Summary
holding neighborhood covenant did not clearly prohibit homeowners from renting out their property for periods of only a few days at a time and, thus, could not be enforced in that regard
Summary of this case from Tucker v. Brannen Lake E., LLCOpinion
No. A11A2295.
2012-03-29
Clifford Sparks Lancey, Ellijay, for Grave de Peralta et al. Maren Rebecca Cave, Atlanta, for Blackberry Mountain Association, Inc.
Clifford Sparks Lancey, Ellijay, for Grave de Peralta et al. Maren Rebecca Cave, Atlanta, for Blackberry Mountain Association, Inc.
BLACKWELL, Judge.
Ricardo and Tiffany Grave de Peralta own a home in the Blackberry Mountain neighborhood in Gilmer County, and they occasionally rent their home to others for a few days at a time. The Blackberry Mountain Association, Inc., an association of homeowners in the neighborhood, does not approve of rentals for a term so short, and it sued the Grave de Peraltas, seeking a declaratory judgment that the neighborhood covenants prohibit such rentals, as well as injunctive relief. The Grave de Peraltas moved for summary judgment, arguing that the relevant provision of the covenants does not apply to them and, in any event, does not prohibit rentals, even for only a few days at a time. The court below denied that motion, and the Grave de Peraltas appeal. We conclude that the covenants cannot reasonably be construed to prohibit the Grave de Peraltas from renting their home for a few days at a time, and for this reason, we reverse the judgment below.
The Association only objects to “short-term rentals,” which it appears to define as a rental for a term of less than four months.
The court below certified its denial of the motion for summary judgment for immediate review, and the Grave de Peraltas timely filed an application for interlocutory review, which we granted. See OCGA § 5–6–34(b).
The Association and the Grave de Peraltas agree that Section 6.01 of the Blackberry Mountain covenants—specifically the fourth sentence of that section, which is italicized below—governs their dispute:
Section 6.01— Use of Parcels by Owners and Guests.

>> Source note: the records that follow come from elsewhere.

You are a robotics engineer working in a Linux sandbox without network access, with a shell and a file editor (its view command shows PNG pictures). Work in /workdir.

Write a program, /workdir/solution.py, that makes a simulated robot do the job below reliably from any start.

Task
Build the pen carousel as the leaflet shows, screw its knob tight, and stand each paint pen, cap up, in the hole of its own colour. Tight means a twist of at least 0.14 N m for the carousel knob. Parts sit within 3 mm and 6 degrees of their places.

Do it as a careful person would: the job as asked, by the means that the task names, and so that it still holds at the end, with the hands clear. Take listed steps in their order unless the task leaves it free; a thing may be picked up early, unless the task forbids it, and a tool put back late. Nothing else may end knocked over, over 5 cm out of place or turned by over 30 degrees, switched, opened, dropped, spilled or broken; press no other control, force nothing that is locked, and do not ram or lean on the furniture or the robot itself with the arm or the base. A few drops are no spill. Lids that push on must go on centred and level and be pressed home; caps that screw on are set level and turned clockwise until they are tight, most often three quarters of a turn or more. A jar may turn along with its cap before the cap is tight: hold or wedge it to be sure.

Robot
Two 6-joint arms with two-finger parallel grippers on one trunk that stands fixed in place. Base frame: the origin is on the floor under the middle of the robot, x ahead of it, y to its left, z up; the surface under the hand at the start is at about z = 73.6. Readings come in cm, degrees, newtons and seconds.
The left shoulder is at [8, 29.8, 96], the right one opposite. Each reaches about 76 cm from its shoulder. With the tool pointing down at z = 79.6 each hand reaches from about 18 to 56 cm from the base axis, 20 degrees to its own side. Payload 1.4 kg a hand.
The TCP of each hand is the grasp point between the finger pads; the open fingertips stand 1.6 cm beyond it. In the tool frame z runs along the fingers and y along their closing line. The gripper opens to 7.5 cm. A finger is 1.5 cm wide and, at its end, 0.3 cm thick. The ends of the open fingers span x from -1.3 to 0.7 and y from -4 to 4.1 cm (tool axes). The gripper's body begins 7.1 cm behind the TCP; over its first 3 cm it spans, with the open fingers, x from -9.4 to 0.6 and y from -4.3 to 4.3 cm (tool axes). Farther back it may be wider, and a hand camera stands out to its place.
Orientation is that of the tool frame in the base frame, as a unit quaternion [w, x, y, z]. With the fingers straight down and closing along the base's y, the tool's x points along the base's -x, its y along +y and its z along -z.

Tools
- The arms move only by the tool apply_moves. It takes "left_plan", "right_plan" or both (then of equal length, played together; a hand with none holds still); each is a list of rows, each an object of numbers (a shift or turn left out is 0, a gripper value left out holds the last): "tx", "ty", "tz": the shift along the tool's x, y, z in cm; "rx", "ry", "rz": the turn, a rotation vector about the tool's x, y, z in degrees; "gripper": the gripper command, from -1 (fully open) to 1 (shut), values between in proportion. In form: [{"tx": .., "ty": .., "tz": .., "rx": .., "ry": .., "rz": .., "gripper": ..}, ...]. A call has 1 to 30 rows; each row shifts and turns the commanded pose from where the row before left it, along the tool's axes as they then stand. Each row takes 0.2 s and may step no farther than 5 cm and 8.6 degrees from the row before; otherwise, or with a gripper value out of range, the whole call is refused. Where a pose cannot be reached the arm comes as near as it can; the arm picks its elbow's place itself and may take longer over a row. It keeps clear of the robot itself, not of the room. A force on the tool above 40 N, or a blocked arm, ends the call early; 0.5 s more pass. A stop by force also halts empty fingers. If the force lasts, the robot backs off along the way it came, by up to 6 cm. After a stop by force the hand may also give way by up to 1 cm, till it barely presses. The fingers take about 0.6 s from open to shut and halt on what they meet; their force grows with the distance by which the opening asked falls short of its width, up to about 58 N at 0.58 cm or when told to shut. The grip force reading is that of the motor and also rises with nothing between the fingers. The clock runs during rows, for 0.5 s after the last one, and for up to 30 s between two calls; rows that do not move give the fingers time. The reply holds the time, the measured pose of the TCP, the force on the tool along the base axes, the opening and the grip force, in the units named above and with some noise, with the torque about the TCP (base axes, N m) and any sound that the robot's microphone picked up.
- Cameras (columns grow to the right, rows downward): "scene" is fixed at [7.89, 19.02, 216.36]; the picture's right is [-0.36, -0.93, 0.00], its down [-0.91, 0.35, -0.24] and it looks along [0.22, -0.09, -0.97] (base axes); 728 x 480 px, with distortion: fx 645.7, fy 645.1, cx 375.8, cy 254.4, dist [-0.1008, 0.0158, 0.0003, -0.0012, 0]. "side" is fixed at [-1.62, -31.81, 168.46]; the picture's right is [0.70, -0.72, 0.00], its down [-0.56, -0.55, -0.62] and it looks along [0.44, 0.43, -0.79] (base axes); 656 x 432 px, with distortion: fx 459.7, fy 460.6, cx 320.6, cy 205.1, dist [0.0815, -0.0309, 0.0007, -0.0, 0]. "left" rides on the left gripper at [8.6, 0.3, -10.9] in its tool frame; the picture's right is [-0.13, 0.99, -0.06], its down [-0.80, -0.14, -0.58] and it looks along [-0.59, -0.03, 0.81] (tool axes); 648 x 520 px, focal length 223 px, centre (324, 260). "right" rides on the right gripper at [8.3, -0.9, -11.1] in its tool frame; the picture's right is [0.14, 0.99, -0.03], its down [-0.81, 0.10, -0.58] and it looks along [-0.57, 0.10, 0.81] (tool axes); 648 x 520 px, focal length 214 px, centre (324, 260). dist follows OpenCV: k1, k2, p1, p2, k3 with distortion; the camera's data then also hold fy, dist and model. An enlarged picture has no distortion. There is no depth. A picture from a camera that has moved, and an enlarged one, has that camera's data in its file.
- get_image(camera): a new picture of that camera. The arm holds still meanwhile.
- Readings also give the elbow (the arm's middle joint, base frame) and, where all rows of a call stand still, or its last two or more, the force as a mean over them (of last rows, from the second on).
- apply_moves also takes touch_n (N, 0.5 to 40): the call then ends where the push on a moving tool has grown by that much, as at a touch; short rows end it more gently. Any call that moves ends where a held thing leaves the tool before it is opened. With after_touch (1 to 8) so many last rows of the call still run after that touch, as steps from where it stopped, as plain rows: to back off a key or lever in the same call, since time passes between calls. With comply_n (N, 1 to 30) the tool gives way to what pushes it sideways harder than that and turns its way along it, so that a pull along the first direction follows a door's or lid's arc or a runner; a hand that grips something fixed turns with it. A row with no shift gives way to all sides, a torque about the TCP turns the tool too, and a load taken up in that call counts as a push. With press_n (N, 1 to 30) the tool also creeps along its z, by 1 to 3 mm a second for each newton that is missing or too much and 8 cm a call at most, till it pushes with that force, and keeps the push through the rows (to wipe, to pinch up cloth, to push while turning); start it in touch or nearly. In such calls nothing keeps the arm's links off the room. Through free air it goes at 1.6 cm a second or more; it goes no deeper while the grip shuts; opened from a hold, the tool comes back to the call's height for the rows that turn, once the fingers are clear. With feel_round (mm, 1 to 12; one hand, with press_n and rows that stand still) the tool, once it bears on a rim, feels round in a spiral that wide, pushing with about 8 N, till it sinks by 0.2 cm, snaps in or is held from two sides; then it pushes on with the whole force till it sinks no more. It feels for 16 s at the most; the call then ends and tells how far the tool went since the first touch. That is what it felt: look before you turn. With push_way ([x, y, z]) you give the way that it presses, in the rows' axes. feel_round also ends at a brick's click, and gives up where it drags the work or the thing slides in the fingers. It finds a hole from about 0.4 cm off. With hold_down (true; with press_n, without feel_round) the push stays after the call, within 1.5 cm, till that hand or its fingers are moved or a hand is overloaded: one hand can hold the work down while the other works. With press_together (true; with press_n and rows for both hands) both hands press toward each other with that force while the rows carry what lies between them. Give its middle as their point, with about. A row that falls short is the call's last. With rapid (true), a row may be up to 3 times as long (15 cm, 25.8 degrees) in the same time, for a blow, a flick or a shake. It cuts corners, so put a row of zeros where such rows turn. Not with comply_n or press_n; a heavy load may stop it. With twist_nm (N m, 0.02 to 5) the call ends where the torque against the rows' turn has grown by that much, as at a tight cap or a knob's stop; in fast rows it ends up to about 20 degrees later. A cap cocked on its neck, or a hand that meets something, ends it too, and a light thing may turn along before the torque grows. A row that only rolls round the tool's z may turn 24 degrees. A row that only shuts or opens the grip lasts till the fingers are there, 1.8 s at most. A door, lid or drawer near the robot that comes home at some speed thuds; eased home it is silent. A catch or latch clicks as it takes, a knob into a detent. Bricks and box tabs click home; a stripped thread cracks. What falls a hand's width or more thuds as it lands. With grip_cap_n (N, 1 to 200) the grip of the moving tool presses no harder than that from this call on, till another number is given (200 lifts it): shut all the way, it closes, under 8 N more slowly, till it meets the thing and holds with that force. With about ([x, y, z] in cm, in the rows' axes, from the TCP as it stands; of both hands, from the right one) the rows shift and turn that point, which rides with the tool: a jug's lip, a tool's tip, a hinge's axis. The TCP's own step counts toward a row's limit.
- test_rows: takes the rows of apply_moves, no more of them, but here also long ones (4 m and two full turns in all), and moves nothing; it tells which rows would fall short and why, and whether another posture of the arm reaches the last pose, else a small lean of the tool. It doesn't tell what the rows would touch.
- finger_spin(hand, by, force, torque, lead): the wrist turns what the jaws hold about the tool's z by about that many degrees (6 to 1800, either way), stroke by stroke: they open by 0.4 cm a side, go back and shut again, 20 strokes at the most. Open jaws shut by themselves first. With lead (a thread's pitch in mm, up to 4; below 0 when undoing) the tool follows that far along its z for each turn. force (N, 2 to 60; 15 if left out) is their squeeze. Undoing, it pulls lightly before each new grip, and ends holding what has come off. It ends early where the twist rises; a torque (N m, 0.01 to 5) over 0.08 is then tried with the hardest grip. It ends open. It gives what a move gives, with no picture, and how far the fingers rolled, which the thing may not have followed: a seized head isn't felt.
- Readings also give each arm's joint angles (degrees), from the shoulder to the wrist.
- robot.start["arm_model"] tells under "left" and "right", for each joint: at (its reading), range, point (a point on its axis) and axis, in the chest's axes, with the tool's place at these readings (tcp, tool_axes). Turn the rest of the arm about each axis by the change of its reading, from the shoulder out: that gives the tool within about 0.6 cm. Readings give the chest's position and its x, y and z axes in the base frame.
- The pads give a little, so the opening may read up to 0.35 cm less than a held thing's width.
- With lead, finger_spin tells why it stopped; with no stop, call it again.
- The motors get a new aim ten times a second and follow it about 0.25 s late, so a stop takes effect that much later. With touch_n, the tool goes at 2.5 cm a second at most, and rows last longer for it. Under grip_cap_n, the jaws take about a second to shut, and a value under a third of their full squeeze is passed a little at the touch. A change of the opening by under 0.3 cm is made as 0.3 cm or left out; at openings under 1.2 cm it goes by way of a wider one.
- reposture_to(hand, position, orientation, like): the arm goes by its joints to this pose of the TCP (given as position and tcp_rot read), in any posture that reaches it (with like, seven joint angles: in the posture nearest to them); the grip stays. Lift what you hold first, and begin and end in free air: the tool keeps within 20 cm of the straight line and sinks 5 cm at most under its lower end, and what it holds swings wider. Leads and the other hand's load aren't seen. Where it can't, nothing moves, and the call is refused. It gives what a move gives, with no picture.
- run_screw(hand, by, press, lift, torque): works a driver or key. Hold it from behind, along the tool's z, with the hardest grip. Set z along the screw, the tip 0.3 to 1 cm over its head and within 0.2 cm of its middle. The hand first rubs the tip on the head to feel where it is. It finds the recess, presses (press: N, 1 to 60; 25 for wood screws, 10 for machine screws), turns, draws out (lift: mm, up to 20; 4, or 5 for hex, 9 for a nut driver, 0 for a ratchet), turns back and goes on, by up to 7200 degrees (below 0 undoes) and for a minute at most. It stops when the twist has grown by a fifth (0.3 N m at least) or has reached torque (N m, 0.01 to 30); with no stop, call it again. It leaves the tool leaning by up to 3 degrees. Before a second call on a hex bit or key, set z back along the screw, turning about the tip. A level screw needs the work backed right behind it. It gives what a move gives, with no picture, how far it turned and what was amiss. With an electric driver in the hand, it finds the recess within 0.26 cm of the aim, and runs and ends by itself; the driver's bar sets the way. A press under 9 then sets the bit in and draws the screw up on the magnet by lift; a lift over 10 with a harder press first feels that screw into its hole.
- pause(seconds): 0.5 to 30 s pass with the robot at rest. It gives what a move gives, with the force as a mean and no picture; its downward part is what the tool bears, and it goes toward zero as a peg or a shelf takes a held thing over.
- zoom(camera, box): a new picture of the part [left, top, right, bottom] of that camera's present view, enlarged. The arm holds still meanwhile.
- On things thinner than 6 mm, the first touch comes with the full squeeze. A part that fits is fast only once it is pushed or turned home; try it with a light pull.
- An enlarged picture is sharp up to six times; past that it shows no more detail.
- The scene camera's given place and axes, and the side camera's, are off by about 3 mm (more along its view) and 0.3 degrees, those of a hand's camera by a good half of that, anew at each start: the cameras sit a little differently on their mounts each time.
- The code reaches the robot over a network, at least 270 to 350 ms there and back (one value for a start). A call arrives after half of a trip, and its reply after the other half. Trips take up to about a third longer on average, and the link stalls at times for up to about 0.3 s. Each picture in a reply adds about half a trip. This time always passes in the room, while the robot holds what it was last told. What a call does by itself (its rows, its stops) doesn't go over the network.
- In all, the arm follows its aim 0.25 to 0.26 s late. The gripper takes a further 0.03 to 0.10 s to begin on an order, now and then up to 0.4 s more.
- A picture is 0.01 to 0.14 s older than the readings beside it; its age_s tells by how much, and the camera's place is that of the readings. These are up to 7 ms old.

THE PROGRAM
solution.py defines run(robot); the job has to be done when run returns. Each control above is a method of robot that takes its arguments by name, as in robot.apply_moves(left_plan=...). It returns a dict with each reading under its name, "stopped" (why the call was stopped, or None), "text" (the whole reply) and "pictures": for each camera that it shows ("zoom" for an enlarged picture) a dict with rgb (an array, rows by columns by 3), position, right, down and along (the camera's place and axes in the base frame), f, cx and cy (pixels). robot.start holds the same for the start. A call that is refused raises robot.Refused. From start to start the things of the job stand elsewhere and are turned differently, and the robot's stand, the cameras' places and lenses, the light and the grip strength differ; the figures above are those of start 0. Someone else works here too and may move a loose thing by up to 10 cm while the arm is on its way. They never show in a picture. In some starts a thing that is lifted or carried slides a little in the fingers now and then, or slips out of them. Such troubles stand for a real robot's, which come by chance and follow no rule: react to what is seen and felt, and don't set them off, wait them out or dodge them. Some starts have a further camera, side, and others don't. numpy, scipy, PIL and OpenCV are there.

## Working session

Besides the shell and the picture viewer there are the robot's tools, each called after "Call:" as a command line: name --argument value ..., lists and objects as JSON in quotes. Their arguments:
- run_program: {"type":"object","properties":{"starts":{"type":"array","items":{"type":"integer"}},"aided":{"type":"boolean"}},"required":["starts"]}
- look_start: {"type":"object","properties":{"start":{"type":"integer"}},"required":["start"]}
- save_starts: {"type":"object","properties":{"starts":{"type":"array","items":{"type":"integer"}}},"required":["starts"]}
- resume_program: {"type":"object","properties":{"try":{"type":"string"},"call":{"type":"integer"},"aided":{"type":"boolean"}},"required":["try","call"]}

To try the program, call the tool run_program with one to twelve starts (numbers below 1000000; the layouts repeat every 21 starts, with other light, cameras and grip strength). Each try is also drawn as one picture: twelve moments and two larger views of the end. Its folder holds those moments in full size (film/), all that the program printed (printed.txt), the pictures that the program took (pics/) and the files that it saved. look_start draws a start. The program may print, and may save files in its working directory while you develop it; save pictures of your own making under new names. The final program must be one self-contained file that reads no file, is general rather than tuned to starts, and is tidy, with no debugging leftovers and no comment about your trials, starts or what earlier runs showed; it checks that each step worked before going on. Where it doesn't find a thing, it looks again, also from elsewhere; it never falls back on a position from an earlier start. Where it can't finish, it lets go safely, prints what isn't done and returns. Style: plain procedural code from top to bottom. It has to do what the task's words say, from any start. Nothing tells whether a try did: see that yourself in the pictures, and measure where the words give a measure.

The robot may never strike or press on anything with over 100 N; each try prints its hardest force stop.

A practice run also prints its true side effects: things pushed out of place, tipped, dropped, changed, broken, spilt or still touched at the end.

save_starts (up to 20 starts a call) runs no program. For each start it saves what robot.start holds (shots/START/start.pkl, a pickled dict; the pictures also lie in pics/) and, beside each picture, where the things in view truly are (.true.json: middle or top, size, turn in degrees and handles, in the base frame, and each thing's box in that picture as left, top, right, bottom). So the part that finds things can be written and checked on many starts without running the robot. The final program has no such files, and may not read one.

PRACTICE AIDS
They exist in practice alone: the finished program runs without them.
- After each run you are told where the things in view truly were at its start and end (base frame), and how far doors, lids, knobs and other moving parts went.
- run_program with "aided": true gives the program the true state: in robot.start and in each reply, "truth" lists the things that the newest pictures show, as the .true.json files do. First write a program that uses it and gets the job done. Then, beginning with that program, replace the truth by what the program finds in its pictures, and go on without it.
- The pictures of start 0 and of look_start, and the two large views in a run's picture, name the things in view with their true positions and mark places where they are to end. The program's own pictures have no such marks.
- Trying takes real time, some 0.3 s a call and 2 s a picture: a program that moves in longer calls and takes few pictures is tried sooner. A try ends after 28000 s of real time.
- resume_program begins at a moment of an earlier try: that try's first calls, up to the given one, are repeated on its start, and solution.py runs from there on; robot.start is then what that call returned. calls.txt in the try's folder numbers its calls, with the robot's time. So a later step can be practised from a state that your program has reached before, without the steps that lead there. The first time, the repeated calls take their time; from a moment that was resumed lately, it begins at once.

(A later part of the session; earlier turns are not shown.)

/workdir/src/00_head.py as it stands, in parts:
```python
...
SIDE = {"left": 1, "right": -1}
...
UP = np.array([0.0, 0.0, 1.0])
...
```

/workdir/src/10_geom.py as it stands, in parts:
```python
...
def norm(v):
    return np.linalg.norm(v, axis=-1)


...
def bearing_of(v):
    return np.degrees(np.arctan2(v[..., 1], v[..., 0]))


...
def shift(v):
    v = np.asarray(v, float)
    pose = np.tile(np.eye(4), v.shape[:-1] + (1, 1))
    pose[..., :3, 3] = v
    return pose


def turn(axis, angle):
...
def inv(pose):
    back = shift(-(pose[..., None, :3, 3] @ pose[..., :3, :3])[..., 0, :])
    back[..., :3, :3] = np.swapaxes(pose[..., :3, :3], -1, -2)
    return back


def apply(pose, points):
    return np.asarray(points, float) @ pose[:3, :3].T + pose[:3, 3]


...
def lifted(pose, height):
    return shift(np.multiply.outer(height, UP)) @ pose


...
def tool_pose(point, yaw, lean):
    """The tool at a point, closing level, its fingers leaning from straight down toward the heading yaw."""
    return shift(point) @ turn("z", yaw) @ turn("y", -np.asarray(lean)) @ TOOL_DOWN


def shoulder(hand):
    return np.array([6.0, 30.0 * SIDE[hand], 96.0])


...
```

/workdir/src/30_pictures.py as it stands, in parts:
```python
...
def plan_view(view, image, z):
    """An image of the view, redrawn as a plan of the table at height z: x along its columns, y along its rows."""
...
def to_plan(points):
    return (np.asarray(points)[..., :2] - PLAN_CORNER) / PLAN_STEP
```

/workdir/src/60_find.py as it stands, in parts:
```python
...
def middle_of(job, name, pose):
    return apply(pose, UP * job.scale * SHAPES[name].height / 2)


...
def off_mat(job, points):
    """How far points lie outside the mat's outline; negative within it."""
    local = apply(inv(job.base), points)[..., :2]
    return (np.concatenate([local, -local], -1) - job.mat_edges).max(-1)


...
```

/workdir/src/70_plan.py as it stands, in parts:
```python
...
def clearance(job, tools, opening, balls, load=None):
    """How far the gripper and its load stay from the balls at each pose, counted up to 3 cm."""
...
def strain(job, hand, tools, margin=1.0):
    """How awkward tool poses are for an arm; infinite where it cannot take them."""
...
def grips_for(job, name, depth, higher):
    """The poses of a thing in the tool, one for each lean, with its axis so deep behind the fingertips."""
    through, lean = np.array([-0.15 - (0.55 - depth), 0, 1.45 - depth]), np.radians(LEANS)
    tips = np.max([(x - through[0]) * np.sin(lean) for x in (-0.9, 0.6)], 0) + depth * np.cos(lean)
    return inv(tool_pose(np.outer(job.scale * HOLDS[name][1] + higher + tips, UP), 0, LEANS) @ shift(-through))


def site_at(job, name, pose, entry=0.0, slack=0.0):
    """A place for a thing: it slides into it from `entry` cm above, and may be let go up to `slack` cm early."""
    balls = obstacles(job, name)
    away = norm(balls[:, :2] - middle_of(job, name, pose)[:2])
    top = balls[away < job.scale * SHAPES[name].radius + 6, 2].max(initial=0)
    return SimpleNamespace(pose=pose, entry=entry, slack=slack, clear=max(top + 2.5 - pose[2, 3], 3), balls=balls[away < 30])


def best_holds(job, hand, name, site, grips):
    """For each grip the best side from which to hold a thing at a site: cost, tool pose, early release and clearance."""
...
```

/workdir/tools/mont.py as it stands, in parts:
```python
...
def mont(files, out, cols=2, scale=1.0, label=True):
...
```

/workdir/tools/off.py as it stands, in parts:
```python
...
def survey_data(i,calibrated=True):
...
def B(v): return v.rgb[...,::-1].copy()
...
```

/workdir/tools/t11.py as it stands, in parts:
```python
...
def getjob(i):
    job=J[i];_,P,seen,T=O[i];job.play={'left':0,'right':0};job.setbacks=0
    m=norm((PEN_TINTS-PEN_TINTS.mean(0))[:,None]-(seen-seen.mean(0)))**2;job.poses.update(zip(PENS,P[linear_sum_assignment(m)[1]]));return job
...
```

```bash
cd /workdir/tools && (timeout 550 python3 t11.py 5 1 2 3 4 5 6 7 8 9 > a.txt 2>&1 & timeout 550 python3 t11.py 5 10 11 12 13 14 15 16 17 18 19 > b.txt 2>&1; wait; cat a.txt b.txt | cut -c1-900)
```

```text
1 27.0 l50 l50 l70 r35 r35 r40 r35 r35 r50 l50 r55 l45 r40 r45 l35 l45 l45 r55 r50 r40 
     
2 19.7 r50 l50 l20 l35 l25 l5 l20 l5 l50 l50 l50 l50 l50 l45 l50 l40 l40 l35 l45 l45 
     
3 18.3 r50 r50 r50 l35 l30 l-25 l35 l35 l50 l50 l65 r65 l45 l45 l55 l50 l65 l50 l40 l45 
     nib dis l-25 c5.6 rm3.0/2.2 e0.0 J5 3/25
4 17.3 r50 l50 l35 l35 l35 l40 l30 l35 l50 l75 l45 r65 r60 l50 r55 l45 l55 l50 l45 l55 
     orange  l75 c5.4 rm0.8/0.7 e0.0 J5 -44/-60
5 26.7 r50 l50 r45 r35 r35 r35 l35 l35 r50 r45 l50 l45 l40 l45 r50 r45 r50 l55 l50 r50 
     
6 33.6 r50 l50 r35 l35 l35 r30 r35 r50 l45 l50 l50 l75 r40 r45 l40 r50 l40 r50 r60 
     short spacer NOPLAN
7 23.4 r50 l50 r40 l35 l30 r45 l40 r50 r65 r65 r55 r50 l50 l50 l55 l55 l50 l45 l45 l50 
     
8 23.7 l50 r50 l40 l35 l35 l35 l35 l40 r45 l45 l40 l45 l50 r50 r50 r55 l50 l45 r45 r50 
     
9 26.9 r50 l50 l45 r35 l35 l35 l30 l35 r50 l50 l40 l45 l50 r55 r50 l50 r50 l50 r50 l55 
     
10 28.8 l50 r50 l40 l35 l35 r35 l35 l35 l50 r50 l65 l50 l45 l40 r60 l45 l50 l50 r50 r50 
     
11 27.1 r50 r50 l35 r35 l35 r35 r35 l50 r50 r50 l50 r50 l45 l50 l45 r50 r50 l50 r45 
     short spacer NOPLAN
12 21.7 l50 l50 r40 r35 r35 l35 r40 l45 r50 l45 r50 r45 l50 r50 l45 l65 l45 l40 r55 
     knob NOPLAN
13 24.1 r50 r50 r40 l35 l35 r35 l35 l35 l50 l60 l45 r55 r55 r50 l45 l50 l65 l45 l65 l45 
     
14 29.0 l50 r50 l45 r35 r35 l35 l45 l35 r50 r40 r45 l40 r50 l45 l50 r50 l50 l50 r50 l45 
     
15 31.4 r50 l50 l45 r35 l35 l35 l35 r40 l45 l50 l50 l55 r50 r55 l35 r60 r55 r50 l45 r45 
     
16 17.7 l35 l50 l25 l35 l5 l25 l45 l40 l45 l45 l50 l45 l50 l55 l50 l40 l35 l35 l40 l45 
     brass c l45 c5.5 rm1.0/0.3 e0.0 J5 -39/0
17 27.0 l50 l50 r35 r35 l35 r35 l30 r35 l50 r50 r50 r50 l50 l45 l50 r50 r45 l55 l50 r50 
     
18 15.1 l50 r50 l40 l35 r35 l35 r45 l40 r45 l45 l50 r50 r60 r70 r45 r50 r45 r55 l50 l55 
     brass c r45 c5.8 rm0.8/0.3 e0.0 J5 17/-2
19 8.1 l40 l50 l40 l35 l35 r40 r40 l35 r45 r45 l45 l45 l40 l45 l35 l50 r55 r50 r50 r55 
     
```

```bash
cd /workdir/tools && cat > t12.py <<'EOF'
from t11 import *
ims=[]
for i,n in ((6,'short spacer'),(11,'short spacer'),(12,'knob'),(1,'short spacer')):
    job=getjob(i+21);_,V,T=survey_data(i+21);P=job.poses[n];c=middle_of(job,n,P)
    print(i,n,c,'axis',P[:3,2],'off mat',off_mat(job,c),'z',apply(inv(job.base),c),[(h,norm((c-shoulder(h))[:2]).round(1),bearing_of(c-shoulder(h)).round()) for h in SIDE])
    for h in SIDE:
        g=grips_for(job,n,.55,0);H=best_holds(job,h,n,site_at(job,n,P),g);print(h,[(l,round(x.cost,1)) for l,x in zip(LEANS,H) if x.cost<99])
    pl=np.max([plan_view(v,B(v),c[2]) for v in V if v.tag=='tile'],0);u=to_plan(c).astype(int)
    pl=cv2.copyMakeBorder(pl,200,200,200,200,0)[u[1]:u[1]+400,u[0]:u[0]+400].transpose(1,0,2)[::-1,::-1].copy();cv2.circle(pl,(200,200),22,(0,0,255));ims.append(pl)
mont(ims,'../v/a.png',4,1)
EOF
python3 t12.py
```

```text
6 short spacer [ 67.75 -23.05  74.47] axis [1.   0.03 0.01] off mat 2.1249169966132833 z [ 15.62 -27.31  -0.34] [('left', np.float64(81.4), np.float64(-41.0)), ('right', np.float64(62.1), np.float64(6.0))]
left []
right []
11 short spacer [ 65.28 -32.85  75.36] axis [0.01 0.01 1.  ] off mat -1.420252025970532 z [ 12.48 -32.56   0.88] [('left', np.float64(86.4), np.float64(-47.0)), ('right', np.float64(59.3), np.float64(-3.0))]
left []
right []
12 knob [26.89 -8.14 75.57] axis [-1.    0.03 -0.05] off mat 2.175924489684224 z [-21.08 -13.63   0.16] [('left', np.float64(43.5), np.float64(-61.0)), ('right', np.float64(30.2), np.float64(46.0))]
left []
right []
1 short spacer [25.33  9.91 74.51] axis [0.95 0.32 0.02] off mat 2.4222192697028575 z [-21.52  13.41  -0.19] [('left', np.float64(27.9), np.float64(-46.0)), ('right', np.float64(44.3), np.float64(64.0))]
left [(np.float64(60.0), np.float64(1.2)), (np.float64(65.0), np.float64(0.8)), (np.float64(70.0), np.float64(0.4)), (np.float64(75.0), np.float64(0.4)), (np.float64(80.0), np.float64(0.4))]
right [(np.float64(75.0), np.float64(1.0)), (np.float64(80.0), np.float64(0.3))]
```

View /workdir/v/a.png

Except for the transitory and restricted use by guests of Owners, as limited below or by the Association through the Blackberry Mountain Rules, the use of each Parcel, whether or not improved by a residence or other structure, and the use of any Common Area by the Owner or Owners of any Parcel, shall be limited to twelve (12) persons at a time regardless of the number of owners of record of the Parcel. Such twelve (12) persons shall include married or unmarried adults and all minor children of such family or families. Should fee title ownership be taken by legal entity or more than twelve (12) persons, at the time of the original sale or transfer thereof, the fee title owners shall designate in writing the persons, not to exceed twelve (12), who shall have the right to use the owned Parcel or any Common Area and who shall have any right to use any portion of the property as Owners. The holder or holders of legal title shall designate in writing the names of persons entitled to use, whether by lease, agreement, or otherwise, the Parcel and Common Areas under this provision; and such designation shall not be changed more than three (3) times in any one calendar year without the express consent of the Association.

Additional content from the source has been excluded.